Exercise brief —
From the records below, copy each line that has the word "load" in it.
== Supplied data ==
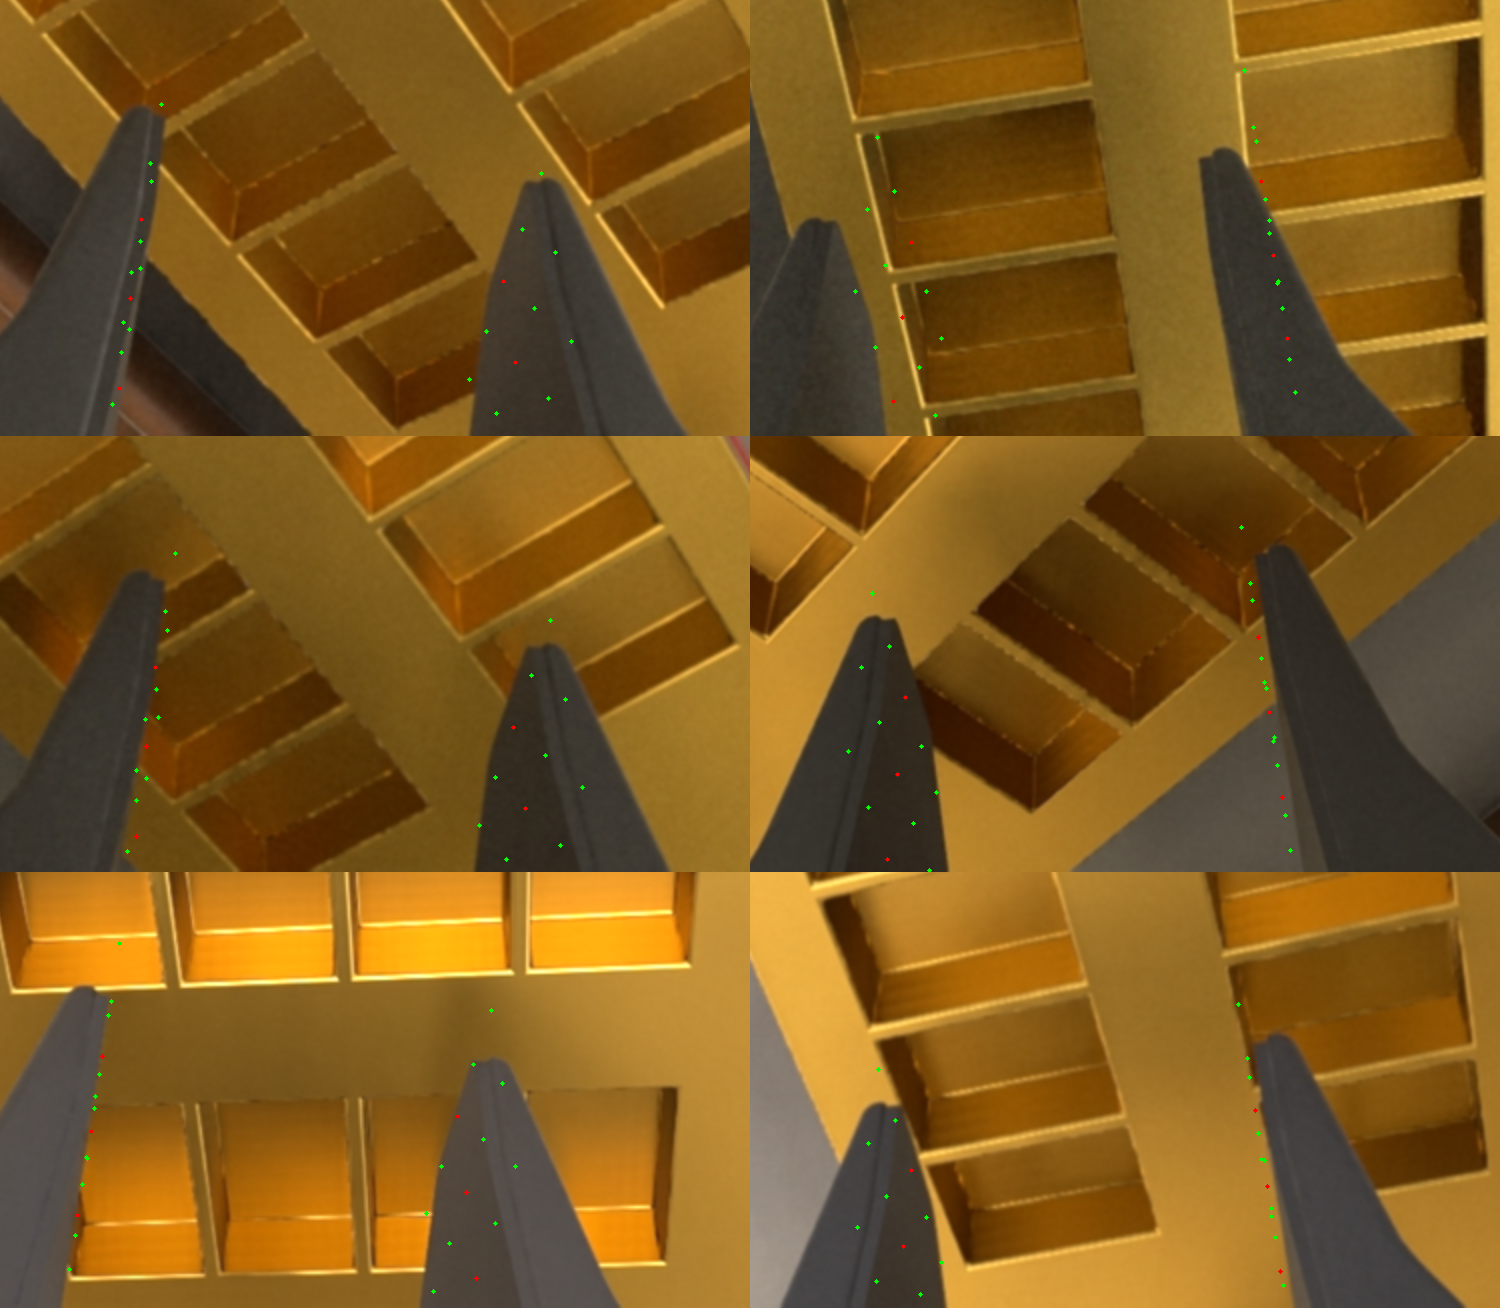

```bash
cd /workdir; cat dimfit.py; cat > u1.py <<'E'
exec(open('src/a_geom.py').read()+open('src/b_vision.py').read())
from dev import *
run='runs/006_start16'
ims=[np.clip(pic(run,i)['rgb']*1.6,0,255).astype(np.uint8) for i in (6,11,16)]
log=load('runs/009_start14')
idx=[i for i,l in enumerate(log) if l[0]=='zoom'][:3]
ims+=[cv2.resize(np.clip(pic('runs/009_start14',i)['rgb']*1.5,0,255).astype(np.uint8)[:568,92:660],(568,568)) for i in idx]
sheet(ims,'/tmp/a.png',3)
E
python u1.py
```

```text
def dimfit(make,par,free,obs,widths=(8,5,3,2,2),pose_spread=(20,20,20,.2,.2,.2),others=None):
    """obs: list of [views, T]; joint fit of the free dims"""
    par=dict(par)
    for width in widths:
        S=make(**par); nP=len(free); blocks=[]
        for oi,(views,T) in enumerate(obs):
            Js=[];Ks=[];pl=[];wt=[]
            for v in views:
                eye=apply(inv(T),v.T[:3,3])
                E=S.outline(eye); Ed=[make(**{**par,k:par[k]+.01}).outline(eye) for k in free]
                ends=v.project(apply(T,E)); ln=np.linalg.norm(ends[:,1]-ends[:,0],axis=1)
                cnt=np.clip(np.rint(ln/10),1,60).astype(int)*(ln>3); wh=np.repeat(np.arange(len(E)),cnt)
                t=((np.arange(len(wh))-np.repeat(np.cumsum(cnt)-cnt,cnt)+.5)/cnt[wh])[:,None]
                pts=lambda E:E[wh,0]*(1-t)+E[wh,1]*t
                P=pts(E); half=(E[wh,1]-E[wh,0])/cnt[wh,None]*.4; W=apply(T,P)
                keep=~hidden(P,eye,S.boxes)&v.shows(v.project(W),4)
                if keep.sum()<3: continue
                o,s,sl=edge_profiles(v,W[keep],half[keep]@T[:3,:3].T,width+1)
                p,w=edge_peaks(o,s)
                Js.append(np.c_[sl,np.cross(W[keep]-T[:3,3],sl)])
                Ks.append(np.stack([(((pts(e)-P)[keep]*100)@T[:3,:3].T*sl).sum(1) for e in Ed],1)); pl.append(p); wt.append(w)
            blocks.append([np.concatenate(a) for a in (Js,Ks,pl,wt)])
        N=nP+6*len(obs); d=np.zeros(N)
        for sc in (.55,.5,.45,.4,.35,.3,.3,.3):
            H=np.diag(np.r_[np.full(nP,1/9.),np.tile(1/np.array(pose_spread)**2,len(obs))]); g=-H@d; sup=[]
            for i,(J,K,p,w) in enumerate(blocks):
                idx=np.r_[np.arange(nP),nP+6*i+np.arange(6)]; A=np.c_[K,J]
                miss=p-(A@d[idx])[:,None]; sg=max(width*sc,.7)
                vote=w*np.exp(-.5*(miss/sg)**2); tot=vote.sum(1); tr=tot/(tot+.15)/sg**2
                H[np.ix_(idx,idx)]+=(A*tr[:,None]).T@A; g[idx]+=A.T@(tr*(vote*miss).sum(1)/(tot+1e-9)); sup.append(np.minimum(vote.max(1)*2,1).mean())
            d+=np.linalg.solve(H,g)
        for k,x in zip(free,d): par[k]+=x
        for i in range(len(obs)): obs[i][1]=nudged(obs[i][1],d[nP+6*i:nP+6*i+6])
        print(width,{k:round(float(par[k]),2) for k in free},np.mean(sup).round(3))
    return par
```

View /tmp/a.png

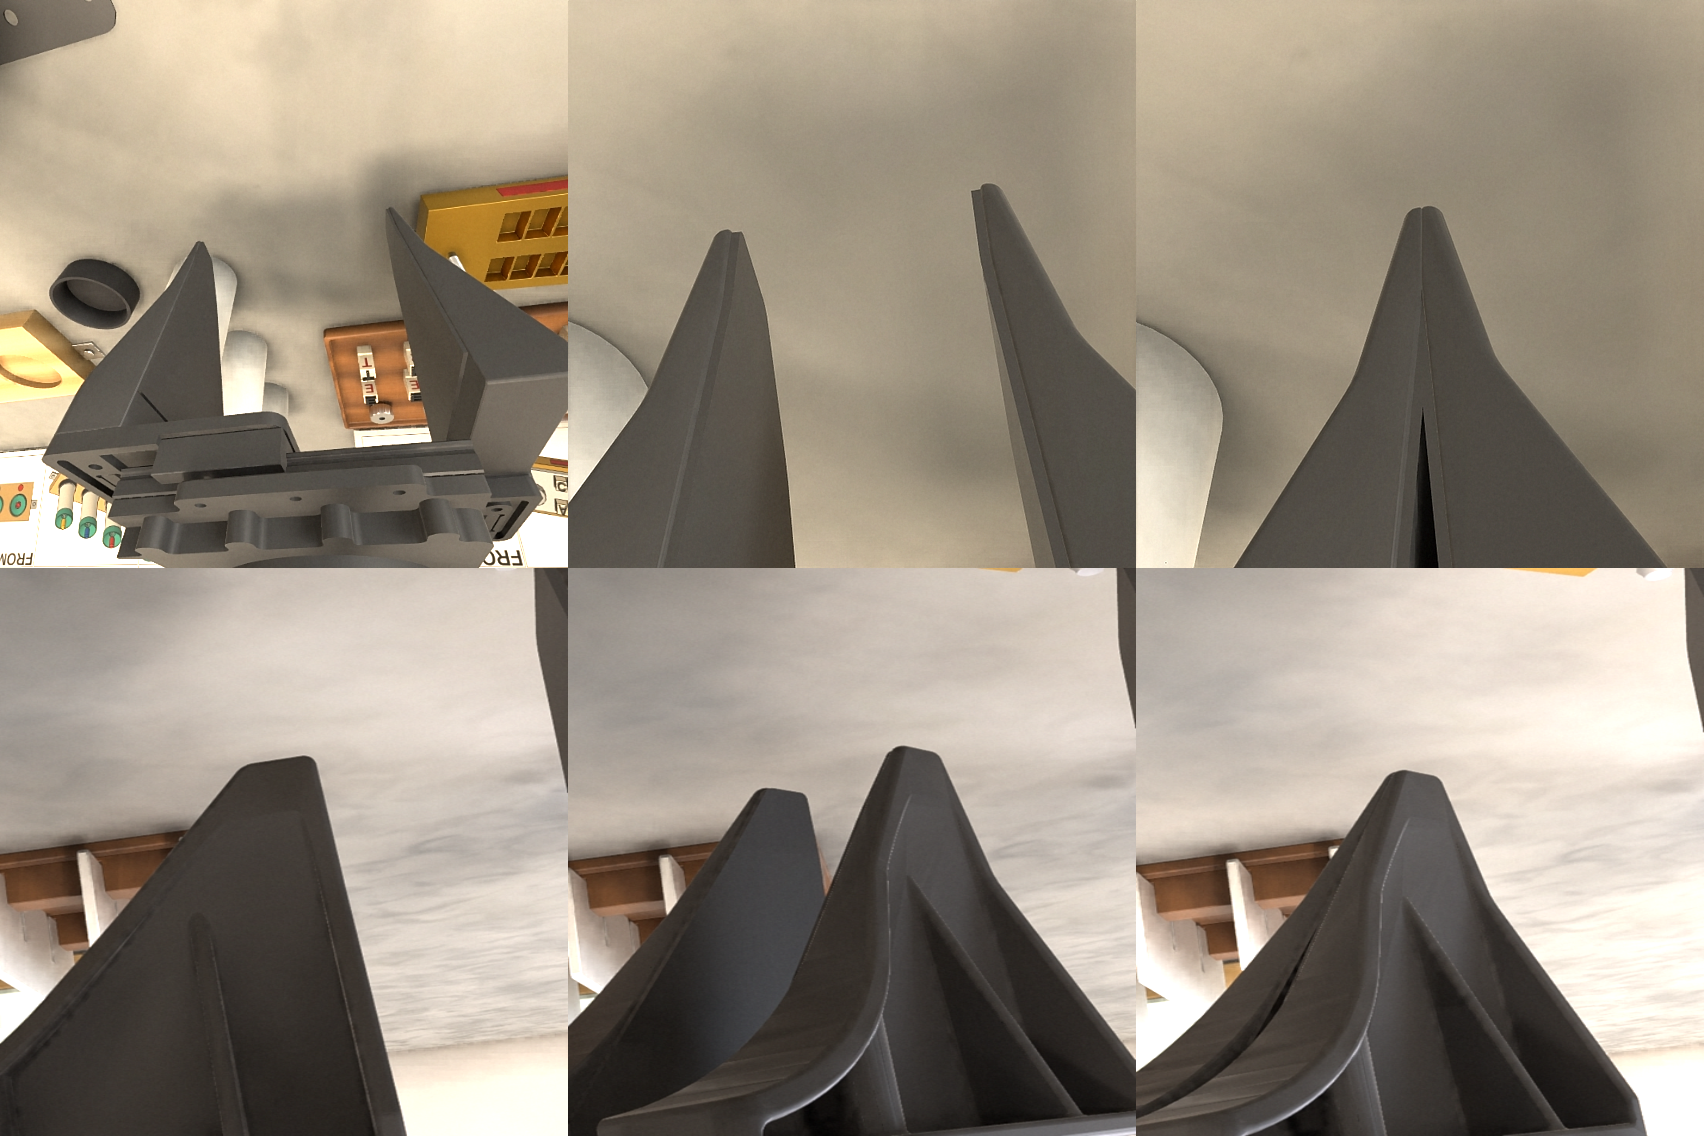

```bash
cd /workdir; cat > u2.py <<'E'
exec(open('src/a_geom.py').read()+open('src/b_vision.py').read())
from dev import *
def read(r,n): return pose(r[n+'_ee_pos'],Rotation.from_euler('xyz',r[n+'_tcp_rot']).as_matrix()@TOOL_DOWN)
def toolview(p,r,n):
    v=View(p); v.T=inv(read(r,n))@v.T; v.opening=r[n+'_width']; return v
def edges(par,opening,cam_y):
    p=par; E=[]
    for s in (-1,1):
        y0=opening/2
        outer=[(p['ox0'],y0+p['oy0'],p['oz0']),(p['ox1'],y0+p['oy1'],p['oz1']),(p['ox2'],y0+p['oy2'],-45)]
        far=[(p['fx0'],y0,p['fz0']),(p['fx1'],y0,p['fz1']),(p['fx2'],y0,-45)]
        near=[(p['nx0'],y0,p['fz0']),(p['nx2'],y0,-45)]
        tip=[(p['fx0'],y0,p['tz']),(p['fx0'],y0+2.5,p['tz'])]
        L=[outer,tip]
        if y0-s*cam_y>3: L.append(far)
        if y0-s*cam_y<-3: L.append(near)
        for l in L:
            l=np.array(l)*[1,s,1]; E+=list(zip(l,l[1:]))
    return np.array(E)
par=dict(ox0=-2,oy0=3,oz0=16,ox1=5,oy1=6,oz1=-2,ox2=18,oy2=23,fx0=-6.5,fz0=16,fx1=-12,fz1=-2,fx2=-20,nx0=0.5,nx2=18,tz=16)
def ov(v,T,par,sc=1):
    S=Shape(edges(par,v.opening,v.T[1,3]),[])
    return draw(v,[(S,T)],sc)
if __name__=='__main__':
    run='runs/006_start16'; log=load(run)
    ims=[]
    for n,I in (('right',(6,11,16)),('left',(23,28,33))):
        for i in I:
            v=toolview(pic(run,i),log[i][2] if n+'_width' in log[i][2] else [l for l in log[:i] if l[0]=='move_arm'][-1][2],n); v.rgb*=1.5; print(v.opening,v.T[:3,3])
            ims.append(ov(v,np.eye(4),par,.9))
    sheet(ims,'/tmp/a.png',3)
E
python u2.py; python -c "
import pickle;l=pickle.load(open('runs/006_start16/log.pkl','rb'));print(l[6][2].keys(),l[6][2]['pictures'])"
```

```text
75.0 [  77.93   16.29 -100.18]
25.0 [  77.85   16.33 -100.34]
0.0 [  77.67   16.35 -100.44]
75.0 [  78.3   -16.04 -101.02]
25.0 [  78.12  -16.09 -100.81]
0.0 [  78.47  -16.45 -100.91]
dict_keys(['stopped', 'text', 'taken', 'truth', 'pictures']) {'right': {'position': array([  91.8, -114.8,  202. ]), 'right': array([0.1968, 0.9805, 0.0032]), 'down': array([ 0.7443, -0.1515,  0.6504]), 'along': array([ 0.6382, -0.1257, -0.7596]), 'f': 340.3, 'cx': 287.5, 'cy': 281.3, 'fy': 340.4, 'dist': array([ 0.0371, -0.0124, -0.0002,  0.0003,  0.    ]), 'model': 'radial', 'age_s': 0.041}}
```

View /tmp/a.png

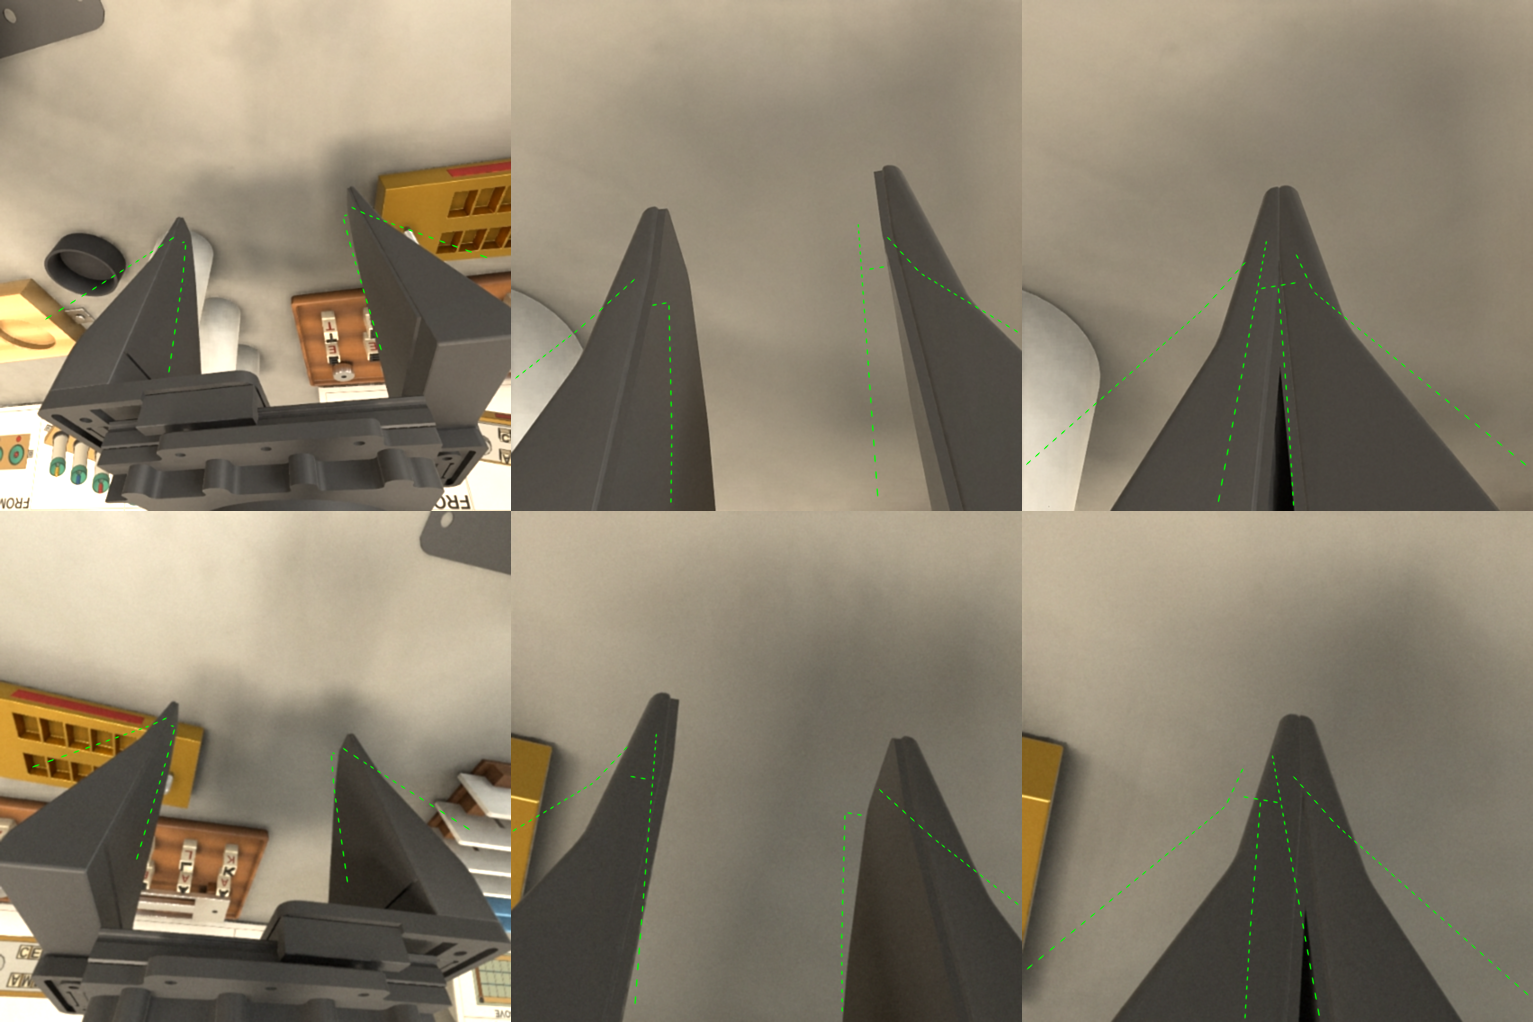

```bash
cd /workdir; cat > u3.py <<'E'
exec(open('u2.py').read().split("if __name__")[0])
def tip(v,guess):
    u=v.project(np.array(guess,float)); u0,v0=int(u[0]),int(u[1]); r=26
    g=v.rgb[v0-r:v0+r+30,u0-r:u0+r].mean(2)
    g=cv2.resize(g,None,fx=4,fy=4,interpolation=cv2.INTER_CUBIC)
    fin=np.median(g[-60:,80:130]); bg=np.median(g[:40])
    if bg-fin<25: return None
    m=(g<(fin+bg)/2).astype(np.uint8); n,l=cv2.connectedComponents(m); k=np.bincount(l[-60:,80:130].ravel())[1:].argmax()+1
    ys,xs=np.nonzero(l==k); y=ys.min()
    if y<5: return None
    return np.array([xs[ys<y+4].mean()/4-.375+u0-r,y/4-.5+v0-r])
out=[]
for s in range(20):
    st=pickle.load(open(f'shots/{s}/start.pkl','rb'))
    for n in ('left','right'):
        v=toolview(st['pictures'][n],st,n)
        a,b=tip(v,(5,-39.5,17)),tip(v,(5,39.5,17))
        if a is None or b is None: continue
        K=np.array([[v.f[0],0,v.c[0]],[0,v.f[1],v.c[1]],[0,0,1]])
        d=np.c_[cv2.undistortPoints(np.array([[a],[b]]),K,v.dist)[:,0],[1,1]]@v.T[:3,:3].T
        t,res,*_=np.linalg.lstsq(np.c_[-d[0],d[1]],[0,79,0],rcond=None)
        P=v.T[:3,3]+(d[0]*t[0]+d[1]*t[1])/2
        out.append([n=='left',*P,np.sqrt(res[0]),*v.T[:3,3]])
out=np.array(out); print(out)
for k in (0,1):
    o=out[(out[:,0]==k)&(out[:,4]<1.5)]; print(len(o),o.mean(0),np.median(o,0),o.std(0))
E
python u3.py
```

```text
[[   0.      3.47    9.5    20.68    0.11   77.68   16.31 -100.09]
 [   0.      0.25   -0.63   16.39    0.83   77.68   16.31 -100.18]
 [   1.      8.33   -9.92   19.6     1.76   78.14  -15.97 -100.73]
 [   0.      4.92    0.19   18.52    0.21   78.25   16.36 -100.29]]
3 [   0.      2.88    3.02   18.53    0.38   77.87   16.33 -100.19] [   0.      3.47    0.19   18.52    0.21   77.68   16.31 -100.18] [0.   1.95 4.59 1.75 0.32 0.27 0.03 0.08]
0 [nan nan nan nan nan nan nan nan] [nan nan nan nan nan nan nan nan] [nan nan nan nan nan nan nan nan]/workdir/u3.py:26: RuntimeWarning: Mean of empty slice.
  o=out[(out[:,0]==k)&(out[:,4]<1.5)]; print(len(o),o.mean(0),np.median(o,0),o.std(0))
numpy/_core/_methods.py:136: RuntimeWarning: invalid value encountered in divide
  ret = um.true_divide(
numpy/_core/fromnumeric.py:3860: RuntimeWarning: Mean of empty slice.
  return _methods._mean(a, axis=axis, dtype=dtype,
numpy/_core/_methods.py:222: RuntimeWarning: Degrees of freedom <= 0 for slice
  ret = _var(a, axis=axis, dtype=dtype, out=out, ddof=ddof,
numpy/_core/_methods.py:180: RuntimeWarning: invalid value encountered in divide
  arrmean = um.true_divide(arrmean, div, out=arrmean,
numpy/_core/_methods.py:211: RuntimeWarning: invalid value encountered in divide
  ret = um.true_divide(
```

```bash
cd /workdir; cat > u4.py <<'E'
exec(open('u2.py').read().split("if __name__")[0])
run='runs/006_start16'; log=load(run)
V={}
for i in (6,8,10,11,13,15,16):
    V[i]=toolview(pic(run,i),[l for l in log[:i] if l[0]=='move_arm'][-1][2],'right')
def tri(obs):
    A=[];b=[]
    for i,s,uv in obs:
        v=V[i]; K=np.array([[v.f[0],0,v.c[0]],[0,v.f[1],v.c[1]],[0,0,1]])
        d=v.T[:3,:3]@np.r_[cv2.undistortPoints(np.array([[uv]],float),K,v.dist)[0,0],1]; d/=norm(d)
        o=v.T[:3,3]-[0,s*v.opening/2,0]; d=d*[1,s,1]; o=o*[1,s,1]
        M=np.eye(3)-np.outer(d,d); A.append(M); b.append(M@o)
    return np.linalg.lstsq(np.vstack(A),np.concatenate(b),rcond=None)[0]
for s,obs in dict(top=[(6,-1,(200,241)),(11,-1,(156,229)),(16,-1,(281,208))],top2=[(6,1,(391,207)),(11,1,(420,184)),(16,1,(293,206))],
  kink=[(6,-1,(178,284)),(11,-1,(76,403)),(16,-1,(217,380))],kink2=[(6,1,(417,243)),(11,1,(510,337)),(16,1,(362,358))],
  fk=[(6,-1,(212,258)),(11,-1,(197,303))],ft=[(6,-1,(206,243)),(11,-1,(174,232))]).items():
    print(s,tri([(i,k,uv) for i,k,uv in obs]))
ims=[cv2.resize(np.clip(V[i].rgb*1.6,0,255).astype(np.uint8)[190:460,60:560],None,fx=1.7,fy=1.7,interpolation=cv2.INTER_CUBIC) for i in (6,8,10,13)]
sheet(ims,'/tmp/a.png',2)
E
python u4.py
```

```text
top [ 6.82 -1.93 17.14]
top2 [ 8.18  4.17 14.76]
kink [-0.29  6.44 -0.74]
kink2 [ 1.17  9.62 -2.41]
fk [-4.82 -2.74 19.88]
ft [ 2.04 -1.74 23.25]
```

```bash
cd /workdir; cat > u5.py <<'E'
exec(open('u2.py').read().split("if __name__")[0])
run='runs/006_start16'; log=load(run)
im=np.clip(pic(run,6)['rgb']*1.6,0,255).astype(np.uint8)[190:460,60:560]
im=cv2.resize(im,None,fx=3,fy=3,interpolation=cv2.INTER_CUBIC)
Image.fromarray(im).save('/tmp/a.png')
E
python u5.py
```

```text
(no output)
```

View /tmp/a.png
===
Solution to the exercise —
log=load('runs/009_start14')
    run='runs/006_start16'; log=load(run)
import pickle;l=pickle.load(open('runs/006_start16/log.pkl','rb'));print(l[6][2].keys(),l[6][2]['pictures'])"
    st=pickle.load(open(f'shots/{s}/start.pkl','rb'))
run='runs/006_start16'; log=load(run)
run='runs/006_start16'; log=load(run)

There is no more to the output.